Mektubun son cümlesi ölümünün yarattığı etkiye işaret etmektedir: Getúlio, halkın kollarına gömülerek, ölürken bile, ilan edilmekte olan askeri darbeyi 10 yıl geciktirmiş ve 1956'da Juscelino Kubitschek'in seçilmesini sağlamıştır.
"Bir hayalim var, dört çocuğum bir gün derilerinin rengine göre değil, karakterlerinin yapısına göre yargılanacakları bir ulusta yaşayacaklar." (Martin Luther King)
Martin Luther King Jr. bir konuşmasında
ABD'deki sivil haklar hareketinin papazı ve lideri Martin Luther King Jr. tarafından yapılan en ünlü konuşma, 28 Ağustos 1963'te Washington'daki Lincoln Anıtı'nın merdivenlerinden 200.000 kişilik bir kalabalığa yapıldı. İş ve Özgürlük için Washington'a Yürüyüş'ün bir parçası olan bu konuşma, sivil haklar hareketinde belirleyici bir jest olarak tarihteki en önemli konuşmalardan biri olarak kabul edilir.ülkedeki sivil haklar hareketi.
Ertesi yıl King Nobel Barış Ödülü'nü kazanacak ve Sivil Haklar Yasası 1964 tarihli ve Oy Hakkı Yasası 1999 yılında "Bir hayalim var" olarak bilinen konuşma 20. yüzyılın en büyük Amerikan konuşması seçildi.
"Bir insan için küçük bir adım, insanlık için dev bir sıçrama" (Neil Armstrong)

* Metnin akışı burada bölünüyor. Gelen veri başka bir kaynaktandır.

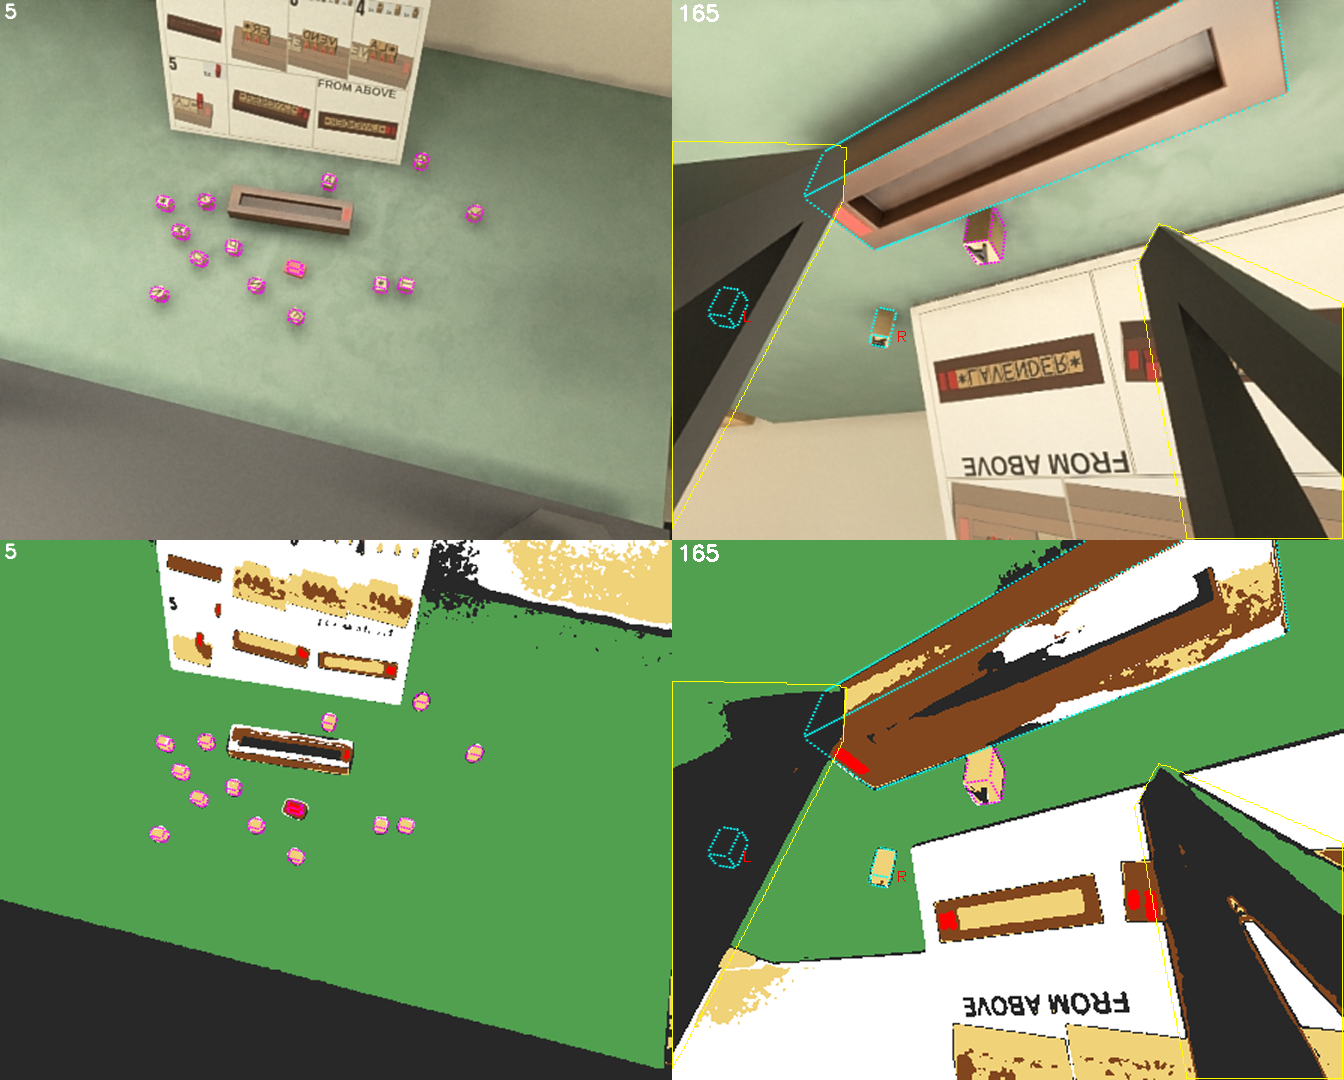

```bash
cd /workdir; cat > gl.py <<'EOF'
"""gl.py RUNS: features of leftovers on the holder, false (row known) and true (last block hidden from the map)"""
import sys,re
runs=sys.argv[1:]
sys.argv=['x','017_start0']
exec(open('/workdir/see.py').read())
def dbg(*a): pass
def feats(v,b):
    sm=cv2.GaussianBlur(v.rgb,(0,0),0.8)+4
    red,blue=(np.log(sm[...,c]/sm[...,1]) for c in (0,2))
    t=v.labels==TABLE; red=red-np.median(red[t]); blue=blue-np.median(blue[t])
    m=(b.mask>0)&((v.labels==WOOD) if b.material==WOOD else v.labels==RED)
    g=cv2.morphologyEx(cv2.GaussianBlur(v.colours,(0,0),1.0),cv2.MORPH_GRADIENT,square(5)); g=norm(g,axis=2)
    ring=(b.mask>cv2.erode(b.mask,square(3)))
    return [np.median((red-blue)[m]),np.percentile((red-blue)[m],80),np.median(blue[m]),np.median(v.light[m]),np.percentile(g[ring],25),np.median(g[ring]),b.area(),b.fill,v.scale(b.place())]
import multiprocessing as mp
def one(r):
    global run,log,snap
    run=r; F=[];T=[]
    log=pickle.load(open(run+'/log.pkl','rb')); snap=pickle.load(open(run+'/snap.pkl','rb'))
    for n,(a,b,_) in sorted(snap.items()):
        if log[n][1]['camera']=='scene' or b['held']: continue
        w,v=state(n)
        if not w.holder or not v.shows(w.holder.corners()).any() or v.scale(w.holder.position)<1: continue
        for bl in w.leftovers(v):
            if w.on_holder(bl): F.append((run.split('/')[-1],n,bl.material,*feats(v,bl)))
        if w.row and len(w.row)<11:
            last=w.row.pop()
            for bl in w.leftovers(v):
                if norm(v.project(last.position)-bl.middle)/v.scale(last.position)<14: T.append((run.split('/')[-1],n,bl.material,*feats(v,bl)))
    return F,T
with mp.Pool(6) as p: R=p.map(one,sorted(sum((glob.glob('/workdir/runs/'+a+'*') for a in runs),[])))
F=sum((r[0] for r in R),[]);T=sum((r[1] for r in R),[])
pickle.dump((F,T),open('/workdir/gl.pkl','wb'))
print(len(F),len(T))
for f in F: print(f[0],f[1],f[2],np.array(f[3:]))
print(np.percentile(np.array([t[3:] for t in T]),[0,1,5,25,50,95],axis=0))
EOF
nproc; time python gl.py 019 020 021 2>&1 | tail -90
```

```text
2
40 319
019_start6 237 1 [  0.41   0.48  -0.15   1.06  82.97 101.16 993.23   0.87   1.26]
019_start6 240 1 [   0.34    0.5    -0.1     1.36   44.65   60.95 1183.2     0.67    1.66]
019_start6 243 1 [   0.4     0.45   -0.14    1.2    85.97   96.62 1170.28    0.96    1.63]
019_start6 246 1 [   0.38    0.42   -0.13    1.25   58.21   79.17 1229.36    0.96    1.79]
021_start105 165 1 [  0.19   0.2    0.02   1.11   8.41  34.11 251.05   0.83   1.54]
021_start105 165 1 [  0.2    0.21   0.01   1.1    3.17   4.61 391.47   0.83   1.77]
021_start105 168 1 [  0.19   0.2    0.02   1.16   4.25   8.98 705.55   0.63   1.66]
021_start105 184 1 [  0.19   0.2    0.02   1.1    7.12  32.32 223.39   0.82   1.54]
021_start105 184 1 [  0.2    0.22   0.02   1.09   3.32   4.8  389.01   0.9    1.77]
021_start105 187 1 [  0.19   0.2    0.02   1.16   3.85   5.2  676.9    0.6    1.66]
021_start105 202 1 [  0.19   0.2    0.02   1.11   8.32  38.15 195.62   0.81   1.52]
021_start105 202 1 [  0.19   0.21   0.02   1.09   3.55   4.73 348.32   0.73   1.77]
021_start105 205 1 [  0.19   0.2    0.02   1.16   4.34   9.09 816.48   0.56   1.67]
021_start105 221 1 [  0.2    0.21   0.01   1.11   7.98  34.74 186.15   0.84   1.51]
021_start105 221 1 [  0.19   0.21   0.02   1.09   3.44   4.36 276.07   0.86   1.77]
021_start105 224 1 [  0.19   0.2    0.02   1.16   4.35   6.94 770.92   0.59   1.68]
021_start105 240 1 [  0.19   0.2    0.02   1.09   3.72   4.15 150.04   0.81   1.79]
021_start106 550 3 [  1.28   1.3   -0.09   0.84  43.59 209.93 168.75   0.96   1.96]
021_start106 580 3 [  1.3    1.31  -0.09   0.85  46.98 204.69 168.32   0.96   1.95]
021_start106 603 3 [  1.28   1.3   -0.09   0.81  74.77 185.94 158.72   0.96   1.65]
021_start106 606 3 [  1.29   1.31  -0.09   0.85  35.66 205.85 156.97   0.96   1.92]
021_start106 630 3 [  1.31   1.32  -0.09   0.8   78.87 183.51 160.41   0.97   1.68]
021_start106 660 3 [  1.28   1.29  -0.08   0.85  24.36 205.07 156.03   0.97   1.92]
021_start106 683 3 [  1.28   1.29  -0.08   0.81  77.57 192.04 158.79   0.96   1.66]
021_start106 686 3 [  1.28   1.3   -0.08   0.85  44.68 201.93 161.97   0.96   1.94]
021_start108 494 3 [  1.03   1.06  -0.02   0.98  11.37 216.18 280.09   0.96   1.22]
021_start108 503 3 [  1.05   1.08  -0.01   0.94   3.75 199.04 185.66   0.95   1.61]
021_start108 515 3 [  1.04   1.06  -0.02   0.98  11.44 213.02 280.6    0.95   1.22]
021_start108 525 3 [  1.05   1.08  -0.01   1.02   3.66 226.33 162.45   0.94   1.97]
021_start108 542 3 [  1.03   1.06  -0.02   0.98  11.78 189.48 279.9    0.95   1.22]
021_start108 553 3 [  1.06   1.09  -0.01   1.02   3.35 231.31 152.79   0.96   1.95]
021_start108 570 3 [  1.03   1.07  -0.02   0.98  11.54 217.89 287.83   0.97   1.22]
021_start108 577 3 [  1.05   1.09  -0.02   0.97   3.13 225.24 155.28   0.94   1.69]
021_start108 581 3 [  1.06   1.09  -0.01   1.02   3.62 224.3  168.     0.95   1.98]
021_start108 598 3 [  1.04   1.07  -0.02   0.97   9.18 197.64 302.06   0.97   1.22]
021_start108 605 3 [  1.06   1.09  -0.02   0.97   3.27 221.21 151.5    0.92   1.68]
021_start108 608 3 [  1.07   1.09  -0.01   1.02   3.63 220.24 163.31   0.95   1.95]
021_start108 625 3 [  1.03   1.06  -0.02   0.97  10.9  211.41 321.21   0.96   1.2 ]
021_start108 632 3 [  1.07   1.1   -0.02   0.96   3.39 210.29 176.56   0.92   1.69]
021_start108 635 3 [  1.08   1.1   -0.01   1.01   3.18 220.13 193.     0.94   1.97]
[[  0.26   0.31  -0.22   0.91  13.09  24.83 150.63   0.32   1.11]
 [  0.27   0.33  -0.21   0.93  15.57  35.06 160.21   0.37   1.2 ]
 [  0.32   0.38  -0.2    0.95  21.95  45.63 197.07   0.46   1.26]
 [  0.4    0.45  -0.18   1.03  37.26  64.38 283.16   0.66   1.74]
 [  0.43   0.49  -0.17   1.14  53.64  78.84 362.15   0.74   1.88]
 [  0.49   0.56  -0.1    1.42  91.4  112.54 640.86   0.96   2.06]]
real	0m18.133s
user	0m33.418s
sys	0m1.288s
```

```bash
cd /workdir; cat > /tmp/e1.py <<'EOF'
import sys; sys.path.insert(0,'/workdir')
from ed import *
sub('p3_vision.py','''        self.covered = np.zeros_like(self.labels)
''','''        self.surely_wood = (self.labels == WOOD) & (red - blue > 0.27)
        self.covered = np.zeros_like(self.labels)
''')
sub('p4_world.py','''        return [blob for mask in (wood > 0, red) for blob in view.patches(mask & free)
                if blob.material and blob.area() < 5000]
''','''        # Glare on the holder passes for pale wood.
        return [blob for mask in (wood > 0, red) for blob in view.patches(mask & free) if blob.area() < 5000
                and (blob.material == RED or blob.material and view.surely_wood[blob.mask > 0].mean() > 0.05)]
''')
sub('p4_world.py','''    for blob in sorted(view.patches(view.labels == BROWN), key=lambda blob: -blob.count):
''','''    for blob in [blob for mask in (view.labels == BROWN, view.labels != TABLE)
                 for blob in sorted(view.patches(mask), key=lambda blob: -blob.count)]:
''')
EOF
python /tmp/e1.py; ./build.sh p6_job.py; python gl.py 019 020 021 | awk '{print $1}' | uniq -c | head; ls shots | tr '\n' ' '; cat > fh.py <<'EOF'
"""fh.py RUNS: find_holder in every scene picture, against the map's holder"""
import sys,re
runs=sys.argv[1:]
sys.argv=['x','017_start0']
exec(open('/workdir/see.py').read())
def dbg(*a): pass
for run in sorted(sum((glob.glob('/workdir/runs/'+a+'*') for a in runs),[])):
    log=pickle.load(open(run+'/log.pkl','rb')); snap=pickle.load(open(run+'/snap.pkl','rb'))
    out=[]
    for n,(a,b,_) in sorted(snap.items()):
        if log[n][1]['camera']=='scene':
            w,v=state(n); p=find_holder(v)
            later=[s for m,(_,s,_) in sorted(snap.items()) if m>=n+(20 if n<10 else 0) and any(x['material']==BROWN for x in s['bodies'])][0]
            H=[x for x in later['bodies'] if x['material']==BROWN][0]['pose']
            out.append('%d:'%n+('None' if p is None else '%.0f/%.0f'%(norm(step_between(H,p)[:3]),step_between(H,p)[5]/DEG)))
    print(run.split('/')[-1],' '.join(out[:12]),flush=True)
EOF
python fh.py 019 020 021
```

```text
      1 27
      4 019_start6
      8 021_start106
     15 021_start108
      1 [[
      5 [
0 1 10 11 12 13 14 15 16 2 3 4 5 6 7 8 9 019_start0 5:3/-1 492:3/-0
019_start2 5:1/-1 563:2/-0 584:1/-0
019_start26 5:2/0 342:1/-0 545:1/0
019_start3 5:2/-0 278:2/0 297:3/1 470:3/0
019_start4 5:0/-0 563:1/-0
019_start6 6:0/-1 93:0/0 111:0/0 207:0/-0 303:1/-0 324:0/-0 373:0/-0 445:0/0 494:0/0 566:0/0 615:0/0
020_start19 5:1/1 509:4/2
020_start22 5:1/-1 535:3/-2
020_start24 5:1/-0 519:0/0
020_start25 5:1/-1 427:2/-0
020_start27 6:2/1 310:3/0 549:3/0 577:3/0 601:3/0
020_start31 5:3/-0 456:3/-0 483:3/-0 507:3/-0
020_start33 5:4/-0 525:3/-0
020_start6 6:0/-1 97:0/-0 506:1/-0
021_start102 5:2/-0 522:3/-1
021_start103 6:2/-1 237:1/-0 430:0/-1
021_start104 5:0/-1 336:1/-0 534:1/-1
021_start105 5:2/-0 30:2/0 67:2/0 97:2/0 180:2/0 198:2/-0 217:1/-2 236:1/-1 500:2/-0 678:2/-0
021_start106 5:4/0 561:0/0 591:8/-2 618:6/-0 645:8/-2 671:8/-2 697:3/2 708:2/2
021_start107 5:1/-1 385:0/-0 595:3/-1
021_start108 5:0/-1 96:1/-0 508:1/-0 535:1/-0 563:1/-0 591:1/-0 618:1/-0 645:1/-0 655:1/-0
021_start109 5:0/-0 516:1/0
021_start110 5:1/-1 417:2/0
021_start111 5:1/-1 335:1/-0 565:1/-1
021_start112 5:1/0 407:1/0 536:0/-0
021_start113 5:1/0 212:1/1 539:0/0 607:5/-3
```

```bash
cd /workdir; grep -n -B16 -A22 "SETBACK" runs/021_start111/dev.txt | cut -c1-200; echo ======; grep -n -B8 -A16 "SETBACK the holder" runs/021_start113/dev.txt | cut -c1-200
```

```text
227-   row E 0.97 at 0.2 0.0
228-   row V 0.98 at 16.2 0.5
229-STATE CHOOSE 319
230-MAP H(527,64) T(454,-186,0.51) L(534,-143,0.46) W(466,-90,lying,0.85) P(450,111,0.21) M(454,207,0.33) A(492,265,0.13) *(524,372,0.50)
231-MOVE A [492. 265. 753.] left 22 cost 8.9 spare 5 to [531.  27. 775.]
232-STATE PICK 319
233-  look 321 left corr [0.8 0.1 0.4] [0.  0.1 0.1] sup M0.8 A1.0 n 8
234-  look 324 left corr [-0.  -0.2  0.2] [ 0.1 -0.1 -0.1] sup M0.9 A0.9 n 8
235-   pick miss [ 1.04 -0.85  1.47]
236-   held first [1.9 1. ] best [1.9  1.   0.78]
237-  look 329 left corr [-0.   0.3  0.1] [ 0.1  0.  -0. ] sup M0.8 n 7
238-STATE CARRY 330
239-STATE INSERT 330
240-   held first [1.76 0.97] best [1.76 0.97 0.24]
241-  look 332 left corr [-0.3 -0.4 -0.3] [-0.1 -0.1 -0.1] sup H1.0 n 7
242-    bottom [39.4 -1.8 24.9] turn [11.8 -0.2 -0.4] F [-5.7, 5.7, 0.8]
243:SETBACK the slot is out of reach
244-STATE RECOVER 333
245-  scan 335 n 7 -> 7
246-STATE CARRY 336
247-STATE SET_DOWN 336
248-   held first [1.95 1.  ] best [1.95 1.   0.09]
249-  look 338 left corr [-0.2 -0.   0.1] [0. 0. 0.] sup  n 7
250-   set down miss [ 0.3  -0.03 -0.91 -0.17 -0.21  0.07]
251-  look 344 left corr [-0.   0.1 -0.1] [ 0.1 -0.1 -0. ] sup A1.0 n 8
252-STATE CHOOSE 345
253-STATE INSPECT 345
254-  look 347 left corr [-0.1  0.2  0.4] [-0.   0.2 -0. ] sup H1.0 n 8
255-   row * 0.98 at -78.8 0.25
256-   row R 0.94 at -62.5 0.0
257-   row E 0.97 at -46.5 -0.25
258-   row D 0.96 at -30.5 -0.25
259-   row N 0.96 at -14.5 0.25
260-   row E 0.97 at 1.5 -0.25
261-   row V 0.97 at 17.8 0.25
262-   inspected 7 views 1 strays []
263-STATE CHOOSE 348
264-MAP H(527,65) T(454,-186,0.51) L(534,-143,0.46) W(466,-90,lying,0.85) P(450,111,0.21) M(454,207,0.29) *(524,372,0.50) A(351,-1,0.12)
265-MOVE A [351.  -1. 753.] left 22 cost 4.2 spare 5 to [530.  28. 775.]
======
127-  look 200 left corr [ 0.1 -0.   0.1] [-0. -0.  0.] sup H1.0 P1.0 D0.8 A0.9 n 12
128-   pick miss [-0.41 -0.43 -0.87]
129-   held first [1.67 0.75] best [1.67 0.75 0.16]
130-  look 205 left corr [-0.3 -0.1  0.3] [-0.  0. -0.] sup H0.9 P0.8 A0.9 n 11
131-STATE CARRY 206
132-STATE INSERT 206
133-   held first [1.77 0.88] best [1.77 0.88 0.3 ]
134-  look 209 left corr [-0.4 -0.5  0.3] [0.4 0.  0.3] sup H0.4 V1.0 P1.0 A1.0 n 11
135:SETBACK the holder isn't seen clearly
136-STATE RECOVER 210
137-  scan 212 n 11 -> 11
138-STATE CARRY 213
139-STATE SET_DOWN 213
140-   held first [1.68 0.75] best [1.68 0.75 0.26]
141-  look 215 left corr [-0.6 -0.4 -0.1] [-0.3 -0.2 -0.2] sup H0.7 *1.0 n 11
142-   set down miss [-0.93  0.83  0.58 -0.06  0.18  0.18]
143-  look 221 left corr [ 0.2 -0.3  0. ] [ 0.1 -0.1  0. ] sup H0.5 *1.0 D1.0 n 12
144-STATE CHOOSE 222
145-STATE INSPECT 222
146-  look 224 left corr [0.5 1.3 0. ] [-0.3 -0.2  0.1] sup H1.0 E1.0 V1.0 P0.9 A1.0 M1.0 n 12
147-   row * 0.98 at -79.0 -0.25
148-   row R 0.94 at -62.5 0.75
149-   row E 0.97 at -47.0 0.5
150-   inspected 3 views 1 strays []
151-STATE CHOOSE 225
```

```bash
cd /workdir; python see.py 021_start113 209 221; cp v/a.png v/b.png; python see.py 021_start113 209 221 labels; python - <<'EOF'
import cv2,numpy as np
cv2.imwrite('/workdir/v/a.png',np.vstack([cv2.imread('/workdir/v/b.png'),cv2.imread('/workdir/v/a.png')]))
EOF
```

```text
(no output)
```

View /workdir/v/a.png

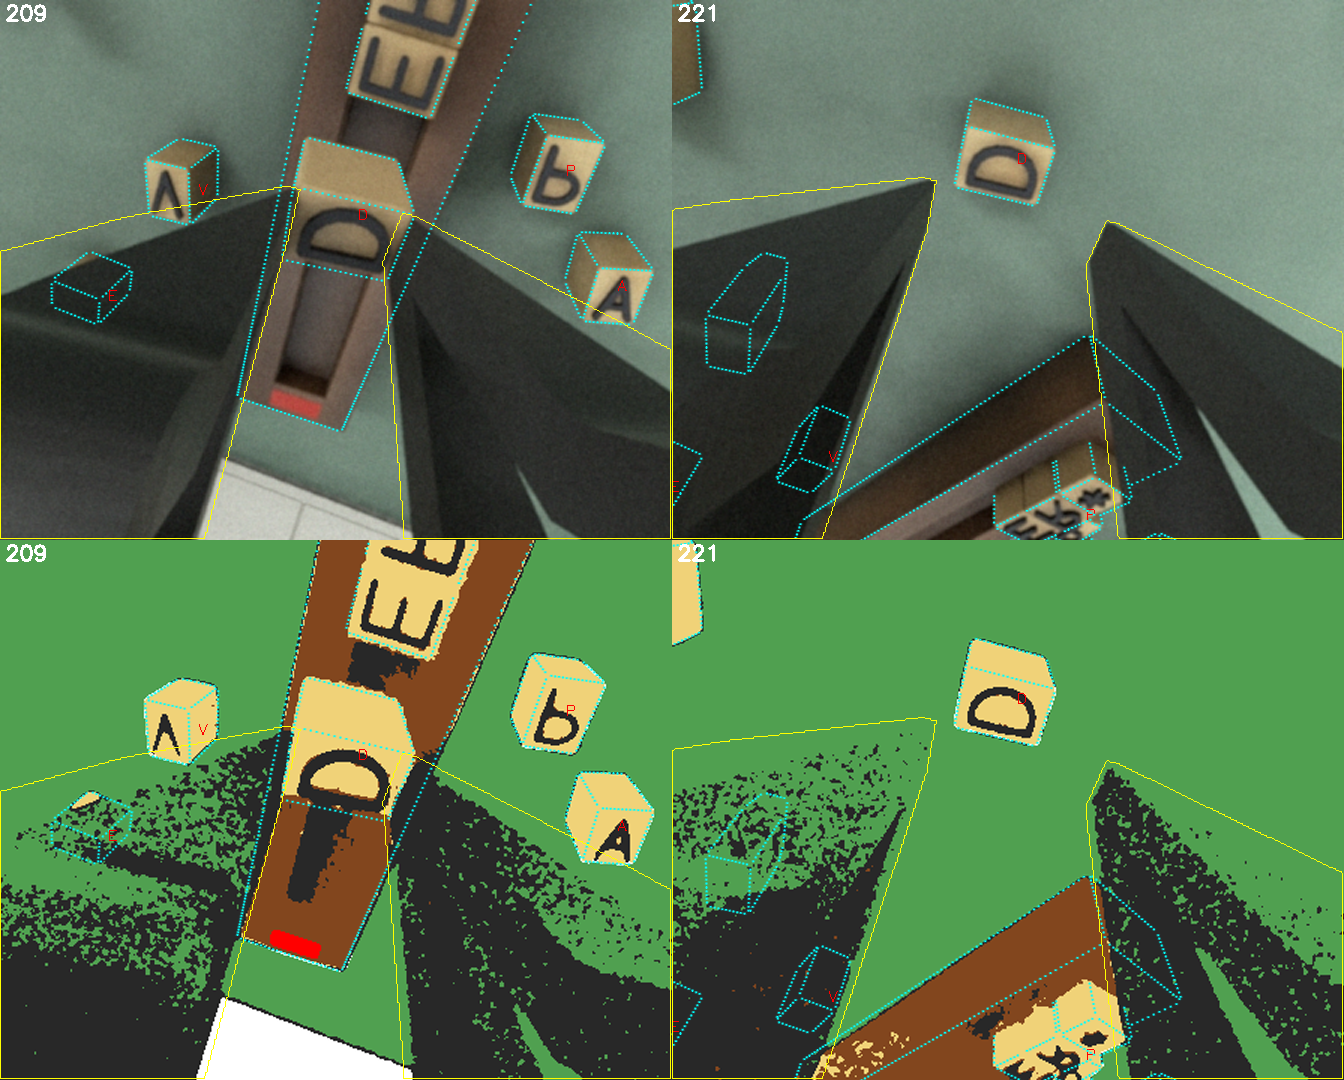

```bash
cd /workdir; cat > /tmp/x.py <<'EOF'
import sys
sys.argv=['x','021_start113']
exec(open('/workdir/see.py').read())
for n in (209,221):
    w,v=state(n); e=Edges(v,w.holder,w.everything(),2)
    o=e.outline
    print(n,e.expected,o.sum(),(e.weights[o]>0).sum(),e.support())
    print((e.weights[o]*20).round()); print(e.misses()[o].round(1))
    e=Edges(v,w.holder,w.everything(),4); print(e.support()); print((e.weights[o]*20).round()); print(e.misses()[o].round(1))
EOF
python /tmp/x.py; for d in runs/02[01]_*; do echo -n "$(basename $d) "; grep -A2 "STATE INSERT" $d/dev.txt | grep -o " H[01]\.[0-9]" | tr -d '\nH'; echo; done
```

Amerikalı astronot Neil Armstrong
Amerikalı astronot Neil Armstrong'un Ay'a ayak basan ilk insan olduğu anda söylemek üzere böylesine güçlü bir cümle hazırladığını NASA'daki ve hatta Apollo 11 ekibindeki hiç kimsenin bilmediği söylenir. 21 Temmuz 1969'da, insanlığın bir temsilcisinin komşu uydumuzun topraklarına varışını 500 milyon kişinin izlediği tahmin edilmektedir.Armstrong'un ifadesi anında ölümsüzleşti ve böylesine etkili bir olay karşısında tüm gezegenin hissiyatını ifade etti.